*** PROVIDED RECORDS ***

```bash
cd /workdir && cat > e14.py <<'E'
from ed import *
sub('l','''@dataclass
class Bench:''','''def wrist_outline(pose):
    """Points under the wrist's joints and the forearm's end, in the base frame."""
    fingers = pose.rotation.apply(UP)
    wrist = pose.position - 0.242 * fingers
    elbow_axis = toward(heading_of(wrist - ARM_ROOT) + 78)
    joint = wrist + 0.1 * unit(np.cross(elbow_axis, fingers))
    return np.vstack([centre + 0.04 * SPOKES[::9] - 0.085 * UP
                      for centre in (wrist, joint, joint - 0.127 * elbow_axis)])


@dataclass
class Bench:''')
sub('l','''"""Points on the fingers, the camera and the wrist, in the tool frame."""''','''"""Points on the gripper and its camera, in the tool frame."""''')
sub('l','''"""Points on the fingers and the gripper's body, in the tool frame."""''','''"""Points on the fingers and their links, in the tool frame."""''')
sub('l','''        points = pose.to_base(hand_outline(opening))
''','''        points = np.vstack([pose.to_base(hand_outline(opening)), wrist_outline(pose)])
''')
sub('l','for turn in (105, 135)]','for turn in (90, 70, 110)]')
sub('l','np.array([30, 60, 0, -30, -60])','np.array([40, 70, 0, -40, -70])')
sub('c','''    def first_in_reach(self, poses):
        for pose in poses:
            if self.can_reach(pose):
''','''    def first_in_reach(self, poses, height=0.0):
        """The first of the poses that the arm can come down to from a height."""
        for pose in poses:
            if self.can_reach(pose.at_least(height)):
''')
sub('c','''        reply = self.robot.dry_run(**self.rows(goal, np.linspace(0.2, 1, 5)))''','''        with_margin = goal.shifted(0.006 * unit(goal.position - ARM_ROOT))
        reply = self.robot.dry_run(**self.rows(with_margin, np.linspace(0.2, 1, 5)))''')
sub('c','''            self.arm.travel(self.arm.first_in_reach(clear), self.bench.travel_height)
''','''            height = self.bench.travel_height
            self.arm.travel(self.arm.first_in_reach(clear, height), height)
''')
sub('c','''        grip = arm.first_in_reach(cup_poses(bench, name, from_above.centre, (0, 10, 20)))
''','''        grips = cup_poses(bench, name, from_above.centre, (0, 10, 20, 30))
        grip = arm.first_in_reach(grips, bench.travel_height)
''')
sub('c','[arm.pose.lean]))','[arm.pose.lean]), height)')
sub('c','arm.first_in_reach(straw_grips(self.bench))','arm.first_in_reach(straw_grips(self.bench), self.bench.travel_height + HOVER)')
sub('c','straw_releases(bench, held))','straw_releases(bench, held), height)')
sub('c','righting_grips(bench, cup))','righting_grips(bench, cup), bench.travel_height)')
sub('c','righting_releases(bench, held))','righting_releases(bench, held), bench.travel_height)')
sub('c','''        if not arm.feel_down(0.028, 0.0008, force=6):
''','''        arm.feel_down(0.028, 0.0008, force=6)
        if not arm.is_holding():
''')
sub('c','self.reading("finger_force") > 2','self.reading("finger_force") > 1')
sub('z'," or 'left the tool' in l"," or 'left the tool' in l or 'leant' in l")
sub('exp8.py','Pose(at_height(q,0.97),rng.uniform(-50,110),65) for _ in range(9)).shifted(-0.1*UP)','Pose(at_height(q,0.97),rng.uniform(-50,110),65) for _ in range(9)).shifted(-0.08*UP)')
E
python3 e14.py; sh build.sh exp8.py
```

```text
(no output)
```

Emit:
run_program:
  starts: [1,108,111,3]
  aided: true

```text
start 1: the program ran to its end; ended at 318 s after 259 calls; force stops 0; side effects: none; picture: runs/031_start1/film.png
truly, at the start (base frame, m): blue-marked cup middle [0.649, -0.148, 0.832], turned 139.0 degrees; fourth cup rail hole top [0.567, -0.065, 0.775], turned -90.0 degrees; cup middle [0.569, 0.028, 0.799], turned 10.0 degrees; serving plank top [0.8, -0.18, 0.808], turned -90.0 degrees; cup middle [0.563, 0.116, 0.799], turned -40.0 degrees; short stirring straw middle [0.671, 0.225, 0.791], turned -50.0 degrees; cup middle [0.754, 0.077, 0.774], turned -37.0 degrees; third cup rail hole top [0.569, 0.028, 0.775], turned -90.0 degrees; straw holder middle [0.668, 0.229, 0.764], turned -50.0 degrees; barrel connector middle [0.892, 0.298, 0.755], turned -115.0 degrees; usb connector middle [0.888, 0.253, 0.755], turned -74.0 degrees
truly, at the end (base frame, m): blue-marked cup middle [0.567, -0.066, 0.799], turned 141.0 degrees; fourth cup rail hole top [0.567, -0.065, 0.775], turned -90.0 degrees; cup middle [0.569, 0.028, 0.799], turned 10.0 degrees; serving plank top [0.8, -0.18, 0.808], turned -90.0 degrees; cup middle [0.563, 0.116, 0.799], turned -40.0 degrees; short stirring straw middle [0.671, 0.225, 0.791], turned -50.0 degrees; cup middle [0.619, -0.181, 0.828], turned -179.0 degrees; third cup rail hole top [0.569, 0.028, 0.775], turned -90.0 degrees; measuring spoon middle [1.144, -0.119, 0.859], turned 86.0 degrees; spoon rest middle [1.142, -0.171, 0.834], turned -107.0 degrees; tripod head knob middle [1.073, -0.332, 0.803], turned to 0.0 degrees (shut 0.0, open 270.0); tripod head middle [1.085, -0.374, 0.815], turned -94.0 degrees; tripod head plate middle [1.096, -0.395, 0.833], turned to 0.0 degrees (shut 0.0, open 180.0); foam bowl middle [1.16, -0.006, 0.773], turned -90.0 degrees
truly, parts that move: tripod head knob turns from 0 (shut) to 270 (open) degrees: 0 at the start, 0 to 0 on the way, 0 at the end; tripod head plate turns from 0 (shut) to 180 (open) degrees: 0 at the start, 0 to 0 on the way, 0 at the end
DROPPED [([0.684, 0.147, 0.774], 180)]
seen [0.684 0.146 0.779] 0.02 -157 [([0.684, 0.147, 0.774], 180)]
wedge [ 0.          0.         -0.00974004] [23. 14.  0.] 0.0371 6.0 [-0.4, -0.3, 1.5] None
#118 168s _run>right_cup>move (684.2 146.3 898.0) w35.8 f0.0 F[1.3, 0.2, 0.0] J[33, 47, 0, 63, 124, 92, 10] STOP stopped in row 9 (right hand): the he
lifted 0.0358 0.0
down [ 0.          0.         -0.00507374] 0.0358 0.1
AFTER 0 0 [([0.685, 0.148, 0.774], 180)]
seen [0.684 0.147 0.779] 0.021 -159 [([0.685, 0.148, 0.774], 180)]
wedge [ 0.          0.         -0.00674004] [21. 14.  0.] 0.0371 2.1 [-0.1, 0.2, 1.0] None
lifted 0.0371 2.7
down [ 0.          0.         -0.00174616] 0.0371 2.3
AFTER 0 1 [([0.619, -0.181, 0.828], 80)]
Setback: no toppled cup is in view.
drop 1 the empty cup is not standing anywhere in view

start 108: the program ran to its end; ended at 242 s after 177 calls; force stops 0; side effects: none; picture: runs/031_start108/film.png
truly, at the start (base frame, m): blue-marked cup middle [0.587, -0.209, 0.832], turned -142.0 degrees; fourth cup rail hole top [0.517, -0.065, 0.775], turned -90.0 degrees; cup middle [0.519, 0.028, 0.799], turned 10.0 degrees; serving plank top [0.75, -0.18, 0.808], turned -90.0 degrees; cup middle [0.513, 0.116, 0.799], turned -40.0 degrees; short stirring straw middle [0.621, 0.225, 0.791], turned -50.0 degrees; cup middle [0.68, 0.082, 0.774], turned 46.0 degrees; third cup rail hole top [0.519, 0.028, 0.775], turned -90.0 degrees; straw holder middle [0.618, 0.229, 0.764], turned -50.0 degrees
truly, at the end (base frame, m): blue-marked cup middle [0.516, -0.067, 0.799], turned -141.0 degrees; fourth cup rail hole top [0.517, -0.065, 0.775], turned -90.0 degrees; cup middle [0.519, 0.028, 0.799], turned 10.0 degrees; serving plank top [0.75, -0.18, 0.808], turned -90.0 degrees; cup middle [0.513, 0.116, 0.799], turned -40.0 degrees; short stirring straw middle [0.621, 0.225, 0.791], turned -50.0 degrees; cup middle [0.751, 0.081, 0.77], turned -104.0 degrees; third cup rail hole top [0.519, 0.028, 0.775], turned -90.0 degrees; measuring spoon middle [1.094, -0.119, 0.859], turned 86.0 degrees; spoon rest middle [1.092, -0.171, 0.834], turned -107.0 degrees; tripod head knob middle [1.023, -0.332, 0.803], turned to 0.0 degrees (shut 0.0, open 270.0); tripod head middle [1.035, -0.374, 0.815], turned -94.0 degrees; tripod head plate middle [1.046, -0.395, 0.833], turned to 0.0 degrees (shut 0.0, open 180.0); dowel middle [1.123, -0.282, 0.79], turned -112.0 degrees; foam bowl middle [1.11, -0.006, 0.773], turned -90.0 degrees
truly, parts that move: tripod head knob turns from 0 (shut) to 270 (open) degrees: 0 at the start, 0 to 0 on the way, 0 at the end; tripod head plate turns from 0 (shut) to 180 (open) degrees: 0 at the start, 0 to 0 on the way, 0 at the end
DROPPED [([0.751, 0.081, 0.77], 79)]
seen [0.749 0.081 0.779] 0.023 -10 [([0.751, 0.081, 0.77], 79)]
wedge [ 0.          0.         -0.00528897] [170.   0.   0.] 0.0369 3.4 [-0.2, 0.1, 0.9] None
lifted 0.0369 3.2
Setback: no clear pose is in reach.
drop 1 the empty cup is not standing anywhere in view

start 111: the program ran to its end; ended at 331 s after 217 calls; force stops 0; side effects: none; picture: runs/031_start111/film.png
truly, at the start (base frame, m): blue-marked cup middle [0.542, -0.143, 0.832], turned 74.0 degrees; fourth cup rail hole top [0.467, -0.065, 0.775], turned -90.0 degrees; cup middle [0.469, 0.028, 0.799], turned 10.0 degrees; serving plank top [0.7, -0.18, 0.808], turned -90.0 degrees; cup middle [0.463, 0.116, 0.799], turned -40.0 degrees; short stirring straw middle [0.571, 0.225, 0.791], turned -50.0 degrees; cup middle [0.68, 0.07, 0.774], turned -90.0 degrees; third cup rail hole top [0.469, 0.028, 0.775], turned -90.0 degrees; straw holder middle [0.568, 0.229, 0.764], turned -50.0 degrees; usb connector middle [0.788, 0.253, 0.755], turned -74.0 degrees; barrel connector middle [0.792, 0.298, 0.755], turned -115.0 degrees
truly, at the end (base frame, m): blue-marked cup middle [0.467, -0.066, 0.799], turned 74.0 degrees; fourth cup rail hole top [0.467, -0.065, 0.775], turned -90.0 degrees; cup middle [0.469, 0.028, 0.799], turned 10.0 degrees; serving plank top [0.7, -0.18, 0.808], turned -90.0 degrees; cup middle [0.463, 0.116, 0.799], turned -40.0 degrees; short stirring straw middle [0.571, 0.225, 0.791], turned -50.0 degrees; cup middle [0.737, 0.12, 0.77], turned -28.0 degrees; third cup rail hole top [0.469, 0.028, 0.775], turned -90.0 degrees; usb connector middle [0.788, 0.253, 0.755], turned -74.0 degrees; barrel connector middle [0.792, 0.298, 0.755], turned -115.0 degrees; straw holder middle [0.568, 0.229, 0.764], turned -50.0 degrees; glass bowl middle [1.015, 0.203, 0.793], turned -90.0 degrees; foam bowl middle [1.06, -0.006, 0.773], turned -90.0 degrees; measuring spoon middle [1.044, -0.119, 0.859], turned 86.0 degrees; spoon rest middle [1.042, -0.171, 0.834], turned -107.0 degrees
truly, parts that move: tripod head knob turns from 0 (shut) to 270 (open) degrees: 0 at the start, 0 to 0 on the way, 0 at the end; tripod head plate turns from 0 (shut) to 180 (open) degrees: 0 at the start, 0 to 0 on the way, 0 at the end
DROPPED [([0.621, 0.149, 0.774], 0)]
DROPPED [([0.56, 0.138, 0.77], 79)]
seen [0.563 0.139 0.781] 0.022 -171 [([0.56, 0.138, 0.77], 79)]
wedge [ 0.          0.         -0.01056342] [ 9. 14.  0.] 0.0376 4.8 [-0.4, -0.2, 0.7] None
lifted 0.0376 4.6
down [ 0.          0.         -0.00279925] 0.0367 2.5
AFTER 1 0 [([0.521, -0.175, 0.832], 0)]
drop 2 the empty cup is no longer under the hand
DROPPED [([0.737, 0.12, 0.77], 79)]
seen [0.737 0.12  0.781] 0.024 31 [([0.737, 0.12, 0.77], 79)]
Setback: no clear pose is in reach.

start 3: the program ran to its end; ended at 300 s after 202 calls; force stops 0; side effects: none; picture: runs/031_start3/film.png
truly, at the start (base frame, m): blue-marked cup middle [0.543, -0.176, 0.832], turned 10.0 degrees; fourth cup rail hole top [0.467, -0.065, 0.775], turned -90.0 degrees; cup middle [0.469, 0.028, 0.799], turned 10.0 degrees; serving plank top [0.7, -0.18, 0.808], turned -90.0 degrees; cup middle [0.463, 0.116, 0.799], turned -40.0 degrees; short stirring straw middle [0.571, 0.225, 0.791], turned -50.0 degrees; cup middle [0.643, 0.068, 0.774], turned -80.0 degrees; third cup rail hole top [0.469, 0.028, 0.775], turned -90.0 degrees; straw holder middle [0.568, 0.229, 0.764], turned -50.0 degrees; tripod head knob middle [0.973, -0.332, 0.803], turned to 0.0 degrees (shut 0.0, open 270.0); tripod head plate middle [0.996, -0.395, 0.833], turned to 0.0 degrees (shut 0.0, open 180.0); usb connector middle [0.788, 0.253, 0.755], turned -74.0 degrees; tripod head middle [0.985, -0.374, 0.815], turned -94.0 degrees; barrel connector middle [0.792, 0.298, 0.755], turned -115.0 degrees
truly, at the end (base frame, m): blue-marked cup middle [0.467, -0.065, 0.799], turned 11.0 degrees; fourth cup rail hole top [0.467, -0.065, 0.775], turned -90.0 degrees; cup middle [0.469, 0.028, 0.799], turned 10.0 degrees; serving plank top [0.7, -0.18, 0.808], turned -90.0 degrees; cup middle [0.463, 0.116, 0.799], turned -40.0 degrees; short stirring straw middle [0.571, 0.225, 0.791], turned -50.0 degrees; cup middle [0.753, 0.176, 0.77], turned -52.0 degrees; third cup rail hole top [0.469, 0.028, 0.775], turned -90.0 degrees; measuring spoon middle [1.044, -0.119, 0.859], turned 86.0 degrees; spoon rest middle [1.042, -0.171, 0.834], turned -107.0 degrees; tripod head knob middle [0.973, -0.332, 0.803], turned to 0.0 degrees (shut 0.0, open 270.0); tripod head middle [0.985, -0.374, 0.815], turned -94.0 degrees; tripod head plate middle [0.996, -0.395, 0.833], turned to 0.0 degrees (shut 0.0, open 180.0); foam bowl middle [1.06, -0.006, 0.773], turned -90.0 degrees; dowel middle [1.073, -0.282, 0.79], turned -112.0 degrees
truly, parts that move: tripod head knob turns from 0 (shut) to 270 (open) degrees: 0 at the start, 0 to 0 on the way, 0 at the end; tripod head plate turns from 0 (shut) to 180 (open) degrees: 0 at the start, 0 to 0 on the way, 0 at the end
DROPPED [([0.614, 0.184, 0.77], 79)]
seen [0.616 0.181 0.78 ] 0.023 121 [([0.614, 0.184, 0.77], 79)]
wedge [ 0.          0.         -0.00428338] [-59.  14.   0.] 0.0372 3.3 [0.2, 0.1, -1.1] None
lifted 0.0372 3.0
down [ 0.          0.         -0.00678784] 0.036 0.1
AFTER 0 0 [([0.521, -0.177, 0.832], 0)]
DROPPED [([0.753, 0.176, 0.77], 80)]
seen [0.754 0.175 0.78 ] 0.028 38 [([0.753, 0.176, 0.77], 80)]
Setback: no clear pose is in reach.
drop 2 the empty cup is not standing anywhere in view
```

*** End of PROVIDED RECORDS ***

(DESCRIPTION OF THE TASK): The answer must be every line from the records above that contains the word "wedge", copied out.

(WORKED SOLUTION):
wedge [ 0.          0.         -0.00974004] [23. 14.  0.] 0.0371 6.0 [-0.4, -0.3, 1.5] None
wedge [ 0.          0.         -0.00674004] [21. 14.  0.] 0.0371 2.1 [-0.1, 0.2, 1.0] None
wedge [ 0.          0.         -0.00528897] [170.   0.   0.] 0.0369 3.4 [-0.2, 0.1, 0.9] None
wedge [ 0.          0.         -0.01056342] [ 9. 14.  0.] 0.0376 4.8 [-0.4, -0.2, 0.7] None
wedge [ 0.          0.         -0.00428338] [-59.  14.   0.] 0.0372 3.3 [0.2, 0.1, -1.1] None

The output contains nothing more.